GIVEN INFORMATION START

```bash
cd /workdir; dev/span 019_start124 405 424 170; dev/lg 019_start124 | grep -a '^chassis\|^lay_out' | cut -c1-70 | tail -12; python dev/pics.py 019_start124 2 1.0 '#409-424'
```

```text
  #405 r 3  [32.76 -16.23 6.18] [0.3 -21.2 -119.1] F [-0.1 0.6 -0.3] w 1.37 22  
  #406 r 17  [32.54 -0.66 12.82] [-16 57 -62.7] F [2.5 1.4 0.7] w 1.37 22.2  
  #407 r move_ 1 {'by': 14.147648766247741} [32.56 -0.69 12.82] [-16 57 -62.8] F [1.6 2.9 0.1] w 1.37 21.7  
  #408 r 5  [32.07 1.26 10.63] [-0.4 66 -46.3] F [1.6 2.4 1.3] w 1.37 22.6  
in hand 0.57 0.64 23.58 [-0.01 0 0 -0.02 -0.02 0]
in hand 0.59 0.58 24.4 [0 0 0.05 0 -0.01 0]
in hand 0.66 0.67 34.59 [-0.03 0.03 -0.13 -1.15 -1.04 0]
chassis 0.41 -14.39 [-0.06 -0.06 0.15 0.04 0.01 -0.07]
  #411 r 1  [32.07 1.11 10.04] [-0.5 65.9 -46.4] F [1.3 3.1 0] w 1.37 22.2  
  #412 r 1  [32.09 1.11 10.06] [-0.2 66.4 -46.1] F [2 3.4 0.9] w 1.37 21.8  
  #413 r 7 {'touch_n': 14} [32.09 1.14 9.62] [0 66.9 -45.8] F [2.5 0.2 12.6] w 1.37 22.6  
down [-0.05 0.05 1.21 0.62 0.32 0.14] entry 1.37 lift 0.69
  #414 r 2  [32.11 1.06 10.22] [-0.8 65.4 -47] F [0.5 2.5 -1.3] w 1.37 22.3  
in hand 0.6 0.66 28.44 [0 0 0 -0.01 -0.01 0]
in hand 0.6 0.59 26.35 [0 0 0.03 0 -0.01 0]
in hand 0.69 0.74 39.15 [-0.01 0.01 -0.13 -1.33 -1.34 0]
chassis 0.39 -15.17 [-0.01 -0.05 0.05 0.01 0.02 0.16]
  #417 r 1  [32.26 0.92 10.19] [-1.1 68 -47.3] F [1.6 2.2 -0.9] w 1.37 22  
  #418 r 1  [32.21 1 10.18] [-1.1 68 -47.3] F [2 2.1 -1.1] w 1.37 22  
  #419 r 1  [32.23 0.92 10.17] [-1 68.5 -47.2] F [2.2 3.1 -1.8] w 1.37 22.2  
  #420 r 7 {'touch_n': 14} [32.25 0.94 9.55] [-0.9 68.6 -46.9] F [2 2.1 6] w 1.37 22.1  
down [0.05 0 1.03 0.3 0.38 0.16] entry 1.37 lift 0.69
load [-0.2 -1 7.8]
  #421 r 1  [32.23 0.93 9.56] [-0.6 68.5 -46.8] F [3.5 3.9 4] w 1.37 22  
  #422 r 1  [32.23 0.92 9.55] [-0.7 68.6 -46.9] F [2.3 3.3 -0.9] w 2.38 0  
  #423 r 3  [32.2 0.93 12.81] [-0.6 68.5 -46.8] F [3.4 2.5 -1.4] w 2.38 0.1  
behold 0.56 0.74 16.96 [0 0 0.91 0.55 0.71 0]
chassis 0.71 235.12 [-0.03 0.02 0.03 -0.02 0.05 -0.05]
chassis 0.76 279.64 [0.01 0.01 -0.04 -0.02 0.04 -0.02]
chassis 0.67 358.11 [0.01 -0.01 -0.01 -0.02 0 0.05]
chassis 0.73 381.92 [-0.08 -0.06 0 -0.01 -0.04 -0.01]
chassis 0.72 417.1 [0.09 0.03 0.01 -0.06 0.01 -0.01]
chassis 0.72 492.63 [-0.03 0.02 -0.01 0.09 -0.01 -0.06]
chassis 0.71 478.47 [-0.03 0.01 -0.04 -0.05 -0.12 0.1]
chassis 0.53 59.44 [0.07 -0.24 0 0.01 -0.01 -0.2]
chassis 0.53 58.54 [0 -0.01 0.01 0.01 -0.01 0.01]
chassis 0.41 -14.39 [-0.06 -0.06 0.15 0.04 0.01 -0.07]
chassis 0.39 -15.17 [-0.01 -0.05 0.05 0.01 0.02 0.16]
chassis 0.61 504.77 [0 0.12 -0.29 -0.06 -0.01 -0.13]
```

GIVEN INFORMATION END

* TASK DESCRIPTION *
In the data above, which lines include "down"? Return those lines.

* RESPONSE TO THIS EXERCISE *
down [-0.05 0.05 1.21 0.62 0.32 0.14] entry 1.37 lift 0.69
down [0.05 0 1.03 0.3 0.38 0.16] entry 1.37 lift 0.69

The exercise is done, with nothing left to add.